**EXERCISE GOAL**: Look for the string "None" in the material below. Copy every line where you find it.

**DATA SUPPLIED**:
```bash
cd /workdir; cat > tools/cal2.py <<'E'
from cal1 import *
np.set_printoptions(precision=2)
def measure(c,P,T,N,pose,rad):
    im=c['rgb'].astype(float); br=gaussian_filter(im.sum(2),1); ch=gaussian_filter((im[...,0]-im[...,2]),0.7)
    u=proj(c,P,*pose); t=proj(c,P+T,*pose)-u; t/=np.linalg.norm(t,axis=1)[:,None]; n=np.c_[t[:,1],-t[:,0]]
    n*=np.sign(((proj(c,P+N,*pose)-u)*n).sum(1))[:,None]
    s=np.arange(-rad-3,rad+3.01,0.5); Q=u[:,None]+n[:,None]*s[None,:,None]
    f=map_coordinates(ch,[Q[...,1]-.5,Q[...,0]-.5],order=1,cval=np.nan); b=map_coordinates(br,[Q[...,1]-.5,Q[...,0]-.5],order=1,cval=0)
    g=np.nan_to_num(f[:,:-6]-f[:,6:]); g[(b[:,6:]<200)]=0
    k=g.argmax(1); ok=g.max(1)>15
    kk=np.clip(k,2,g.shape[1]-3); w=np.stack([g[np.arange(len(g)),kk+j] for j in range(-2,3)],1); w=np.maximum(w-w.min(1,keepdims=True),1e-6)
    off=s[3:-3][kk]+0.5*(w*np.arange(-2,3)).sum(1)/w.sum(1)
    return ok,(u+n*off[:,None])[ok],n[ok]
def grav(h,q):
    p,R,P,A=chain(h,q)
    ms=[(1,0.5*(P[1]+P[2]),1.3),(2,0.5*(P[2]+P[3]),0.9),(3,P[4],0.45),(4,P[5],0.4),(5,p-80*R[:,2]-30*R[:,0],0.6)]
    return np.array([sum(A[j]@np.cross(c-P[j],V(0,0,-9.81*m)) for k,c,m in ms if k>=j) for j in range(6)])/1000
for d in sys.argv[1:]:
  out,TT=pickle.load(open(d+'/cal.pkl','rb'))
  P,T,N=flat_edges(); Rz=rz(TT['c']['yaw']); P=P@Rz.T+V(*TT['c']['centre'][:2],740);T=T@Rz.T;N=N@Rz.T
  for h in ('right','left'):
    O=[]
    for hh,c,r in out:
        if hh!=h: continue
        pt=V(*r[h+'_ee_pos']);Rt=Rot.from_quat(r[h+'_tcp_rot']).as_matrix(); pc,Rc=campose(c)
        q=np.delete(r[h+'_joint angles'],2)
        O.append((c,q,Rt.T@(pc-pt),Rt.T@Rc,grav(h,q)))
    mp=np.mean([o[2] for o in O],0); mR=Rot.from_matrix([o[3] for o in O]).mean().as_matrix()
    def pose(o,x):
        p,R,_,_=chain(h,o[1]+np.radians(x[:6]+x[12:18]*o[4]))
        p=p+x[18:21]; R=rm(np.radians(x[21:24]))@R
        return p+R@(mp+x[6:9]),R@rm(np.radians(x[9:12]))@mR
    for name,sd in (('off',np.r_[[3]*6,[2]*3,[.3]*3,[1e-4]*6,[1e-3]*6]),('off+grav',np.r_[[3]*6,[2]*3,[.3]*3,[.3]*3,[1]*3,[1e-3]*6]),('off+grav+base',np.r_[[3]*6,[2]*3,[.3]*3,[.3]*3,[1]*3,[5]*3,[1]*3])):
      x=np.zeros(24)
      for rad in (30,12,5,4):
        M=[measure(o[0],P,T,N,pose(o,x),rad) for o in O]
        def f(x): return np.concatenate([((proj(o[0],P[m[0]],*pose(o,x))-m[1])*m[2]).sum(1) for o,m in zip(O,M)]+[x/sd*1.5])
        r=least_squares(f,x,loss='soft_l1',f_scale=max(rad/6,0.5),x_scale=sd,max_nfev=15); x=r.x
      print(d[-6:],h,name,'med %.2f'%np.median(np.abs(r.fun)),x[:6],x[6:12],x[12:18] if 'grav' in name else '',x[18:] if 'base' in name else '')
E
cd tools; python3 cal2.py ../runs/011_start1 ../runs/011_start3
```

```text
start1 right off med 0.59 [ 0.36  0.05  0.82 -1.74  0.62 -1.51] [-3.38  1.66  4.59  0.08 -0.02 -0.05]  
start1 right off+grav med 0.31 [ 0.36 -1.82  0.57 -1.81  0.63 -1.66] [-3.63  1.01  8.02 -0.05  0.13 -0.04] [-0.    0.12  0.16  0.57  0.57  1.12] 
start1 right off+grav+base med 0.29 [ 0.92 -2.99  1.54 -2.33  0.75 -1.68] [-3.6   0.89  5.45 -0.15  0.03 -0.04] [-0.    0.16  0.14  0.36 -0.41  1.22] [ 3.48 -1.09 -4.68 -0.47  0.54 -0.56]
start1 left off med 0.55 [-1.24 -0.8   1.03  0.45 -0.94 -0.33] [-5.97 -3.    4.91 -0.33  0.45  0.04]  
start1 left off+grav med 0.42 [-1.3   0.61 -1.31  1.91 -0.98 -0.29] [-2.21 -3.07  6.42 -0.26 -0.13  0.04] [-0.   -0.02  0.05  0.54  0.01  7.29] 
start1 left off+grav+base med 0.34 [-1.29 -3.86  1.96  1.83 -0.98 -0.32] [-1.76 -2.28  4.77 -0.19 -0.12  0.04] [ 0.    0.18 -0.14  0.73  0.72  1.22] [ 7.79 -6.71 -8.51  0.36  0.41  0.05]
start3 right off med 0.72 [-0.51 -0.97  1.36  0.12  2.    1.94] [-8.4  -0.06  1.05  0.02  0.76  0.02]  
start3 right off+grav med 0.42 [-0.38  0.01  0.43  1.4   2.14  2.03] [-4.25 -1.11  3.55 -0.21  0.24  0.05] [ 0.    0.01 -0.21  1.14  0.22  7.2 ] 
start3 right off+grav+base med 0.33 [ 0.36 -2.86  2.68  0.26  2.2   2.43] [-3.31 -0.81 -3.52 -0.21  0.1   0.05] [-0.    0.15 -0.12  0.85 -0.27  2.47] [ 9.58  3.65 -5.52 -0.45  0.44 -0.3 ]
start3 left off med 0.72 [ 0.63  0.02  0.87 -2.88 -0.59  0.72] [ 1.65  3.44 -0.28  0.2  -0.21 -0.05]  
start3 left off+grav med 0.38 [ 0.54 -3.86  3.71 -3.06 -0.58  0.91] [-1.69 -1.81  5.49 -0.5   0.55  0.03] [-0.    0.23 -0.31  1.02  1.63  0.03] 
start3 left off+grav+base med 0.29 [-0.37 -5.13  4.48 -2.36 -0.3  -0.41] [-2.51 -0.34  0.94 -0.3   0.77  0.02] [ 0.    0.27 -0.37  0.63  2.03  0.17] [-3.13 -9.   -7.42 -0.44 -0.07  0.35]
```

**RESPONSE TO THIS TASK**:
    u=proj(c,P,*pose); t=proj(c,P+T,*pose)-u; t/=np.linalg.norm(t,axis=1)[:,None]; n=np.c_[t[:,1],-t[:,0]]
    n*=np.sign(((proj(c,P+N,*pose)-u)*n).sum(1))[:,None]
    s=np.arange(-rad-3,rad+3.01,0.5); Q=u[:,None]+n[:,None]*s[None,:,None]
    return ok,(u+n*off[:,None])[ok],n[ok]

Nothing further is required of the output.